Legal Eagle Eye Newsletter for the Nursing Profession

 

  The U.S. Circuit Court of Appeals for the Sixth Circuit (Michigan) recently upheld the dismissal of a nurse’s disability discrimination lawsuit.

  The nurse’s physician certified she could work eight-hour shifts in pediatrics but could not work twelve-hour shifts in pediatrics because of recurrent tendinitis in multiple joints, chondromalacia, sub-patellar crepitus and pain in both knees, fascitis in both feet and low back radiculopathy.  She also had a gastric ulcer which contraindicated taking aspirin or acetaminophen for pain, in her doctor’s opinion.

  The hospital’s pediatrics floor switched from eight-hour to twelve-hour shift scheduling for all nurses.

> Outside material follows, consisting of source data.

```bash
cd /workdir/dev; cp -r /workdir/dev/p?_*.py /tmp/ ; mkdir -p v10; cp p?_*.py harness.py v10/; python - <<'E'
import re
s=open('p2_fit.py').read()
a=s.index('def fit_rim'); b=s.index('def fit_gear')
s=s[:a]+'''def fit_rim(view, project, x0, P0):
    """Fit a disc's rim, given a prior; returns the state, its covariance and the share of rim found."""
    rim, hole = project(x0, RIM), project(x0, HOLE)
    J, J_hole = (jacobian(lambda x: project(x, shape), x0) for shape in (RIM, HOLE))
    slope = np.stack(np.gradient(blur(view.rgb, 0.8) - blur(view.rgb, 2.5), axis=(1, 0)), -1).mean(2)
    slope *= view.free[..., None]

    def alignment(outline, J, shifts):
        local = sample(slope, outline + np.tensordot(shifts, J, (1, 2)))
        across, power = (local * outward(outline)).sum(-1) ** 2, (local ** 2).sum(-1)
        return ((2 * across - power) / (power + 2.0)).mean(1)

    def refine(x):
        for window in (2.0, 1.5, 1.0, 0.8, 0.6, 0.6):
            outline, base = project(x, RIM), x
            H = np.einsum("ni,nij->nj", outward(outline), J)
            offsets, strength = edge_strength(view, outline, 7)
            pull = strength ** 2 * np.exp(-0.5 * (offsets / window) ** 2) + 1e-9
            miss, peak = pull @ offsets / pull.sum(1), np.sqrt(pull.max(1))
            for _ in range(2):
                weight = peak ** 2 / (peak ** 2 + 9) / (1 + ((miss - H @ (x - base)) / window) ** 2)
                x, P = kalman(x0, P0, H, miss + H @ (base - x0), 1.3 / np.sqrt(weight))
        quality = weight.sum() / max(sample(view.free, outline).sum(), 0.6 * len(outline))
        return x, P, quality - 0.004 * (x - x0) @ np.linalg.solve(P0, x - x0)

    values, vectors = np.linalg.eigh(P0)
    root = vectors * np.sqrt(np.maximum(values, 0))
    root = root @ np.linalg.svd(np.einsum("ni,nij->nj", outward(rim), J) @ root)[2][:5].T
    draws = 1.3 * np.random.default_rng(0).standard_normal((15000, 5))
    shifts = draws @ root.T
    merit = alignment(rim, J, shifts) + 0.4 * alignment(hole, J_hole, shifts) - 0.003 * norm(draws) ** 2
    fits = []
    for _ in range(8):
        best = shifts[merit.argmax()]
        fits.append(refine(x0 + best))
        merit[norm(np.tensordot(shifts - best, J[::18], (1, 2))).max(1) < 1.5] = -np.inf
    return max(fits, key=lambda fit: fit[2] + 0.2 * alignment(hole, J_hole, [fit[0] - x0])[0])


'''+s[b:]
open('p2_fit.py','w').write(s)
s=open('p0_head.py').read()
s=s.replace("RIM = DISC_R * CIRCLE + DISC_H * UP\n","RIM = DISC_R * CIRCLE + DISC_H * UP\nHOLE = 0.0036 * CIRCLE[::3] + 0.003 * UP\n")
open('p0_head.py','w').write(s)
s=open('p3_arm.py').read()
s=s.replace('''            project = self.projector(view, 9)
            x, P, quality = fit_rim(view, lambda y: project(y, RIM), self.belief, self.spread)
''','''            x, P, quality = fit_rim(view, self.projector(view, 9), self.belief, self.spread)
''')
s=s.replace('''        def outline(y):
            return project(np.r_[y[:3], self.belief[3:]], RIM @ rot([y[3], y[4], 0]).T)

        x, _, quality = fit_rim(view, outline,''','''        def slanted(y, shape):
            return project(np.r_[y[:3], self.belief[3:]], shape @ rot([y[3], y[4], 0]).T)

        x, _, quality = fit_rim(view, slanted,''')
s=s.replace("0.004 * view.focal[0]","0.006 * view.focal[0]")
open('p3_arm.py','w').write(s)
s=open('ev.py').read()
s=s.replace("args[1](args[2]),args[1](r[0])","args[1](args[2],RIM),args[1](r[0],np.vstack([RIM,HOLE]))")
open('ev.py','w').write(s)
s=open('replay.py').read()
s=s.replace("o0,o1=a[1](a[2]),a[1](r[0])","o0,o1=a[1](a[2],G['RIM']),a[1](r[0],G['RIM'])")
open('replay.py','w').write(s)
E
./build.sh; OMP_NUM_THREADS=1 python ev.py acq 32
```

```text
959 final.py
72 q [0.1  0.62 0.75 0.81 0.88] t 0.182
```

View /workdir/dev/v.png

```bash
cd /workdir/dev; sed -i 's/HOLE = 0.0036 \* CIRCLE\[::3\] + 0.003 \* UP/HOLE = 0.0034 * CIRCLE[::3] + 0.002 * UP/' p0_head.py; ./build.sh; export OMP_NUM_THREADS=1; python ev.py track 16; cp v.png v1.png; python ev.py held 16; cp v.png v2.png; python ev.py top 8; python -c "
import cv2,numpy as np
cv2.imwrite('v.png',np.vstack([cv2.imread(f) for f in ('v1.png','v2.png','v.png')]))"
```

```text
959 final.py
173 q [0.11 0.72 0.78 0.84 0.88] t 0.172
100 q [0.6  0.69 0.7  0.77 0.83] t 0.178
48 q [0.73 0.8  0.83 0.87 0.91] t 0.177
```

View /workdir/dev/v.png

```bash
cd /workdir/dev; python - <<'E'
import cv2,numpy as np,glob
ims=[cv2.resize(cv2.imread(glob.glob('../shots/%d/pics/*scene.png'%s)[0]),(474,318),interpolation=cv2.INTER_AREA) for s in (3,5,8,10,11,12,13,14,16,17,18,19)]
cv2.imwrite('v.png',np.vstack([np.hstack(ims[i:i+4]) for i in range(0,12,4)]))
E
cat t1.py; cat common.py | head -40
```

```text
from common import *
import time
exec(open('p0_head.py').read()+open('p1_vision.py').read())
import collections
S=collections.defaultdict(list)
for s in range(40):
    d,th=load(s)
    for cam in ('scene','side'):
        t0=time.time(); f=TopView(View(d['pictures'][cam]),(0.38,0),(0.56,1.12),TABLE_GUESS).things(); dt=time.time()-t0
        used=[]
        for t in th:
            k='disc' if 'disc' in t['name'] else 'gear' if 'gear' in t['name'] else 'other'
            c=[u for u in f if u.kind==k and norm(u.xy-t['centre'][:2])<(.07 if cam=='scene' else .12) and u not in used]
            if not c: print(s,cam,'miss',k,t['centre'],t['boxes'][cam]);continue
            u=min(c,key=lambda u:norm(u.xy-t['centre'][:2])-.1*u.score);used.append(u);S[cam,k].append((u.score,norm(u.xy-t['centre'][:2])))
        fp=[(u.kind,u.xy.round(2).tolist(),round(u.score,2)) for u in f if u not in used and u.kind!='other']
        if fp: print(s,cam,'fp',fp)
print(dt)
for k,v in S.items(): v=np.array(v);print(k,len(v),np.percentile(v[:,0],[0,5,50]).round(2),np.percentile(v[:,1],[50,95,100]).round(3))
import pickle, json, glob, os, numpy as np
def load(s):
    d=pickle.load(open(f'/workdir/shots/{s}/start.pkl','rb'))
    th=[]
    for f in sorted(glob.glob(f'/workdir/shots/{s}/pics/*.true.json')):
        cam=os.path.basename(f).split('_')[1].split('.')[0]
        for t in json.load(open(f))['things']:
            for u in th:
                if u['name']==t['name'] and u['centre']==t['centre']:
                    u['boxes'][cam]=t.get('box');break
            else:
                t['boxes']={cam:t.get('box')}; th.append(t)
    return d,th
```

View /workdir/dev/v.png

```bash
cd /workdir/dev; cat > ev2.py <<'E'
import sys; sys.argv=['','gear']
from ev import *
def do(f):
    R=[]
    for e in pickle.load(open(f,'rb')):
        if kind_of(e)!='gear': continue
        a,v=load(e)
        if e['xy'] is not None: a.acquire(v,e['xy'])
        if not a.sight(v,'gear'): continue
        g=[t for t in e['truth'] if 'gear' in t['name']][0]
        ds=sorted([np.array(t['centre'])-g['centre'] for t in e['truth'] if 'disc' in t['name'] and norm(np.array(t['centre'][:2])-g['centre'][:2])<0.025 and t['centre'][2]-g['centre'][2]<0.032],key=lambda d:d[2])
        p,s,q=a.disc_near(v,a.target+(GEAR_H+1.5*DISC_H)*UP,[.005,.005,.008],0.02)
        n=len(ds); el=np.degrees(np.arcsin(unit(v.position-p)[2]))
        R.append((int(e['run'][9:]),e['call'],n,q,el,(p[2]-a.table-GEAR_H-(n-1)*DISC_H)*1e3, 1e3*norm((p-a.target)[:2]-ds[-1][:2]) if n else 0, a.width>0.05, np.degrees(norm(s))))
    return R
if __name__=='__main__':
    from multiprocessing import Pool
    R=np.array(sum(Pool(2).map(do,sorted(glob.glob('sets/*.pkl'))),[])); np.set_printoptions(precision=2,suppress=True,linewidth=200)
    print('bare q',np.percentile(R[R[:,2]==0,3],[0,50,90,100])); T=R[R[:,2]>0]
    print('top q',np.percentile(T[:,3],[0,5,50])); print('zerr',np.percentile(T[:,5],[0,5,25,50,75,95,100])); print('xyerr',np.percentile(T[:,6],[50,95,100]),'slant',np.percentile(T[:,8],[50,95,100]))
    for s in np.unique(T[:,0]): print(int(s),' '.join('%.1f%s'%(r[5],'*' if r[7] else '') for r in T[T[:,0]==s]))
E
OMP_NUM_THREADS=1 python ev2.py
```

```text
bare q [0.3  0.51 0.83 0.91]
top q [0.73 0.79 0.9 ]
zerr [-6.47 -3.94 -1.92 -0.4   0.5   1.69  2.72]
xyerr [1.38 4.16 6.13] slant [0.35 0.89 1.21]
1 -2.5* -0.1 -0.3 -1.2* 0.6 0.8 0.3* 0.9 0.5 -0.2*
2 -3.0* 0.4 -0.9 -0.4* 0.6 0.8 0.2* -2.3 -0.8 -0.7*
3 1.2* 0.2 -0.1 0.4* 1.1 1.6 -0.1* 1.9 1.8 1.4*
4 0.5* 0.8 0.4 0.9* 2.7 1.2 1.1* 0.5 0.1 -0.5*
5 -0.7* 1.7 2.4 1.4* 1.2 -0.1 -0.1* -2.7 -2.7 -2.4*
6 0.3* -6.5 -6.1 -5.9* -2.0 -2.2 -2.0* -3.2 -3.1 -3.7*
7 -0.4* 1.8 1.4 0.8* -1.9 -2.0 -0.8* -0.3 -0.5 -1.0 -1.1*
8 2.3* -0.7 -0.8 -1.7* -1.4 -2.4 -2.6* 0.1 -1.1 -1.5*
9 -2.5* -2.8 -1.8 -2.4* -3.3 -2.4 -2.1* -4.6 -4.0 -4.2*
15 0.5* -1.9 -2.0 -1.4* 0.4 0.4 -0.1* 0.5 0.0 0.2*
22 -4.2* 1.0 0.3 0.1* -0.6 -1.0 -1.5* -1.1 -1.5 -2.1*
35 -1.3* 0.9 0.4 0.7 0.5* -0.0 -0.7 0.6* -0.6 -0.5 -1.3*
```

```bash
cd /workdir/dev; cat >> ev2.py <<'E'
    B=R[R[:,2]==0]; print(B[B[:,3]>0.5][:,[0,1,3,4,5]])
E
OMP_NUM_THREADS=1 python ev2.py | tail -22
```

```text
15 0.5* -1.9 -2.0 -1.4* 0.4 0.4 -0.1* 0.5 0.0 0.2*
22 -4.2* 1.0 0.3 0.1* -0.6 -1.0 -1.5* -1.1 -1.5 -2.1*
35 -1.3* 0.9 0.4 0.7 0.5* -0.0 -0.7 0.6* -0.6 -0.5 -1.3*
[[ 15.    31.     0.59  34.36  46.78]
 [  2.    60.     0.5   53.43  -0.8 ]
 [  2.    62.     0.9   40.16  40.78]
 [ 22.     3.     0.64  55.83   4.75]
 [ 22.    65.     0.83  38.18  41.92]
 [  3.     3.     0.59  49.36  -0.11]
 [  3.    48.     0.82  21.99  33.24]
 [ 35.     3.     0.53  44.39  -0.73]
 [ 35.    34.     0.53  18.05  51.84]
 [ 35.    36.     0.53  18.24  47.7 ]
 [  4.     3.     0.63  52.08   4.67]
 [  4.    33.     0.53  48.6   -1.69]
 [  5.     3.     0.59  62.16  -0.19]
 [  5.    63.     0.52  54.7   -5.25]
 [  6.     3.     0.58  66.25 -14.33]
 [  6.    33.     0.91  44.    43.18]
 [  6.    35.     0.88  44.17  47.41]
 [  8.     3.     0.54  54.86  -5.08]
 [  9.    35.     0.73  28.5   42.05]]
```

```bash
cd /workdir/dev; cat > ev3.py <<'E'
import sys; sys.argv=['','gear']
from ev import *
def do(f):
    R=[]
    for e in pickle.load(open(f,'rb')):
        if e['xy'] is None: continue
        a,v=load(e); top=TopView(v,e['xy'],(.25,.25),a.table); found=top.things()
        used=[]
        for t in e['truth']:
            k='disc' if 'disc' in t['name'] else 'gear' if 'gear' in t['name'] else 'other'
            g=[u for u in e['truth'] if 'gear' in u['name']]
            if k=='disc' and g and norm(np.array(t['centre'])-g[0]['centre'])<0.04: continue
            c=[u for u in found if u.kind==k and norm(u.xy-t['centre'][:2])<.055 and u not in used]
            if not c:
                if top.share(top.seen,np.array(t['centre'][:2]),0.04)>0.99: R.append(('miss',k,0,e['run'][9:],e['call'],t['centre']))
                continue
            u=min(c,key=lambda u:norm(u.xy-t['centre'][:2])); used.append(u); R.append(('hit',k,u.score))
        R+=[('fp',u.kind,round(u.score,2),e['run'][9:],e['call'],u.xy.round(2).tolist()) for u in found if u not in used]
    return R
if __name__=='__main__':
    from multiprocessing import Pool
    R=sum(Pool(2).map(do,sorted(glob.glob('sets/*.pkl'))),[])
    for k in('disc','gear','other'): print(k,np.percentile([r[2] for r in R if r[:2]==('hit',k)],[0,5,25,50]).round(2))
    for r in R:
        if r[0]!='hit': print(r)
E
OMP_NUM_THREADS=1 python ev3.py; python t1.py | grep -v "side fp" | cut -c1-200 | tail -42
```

  The hospital offered the nurse a favorable recommendation if she wished to apply at another hospital with eight-hour shift staffing in pediatrics and the option to transfer to another unit at the same hospital with eight-hour shift staffing.  She refused the hospital’s assistance, quit and sued for disability discrimination.

  The court ruled her condition was not a legal disability for a pediatric nurse.  Even so, it would not be a reasonable accommodation to have to schedule one nurse for eight hours when every other nurse worked twelve.  And her physician would not clear her for work with adult patients, due to significant lifting requirements.  In the court’s view that meant the nurse was not a qualified individual with a disability relative to work with non-pediatric patients.  Doren v. Health, 187 F. 3d 595 (6th Cir., 1999).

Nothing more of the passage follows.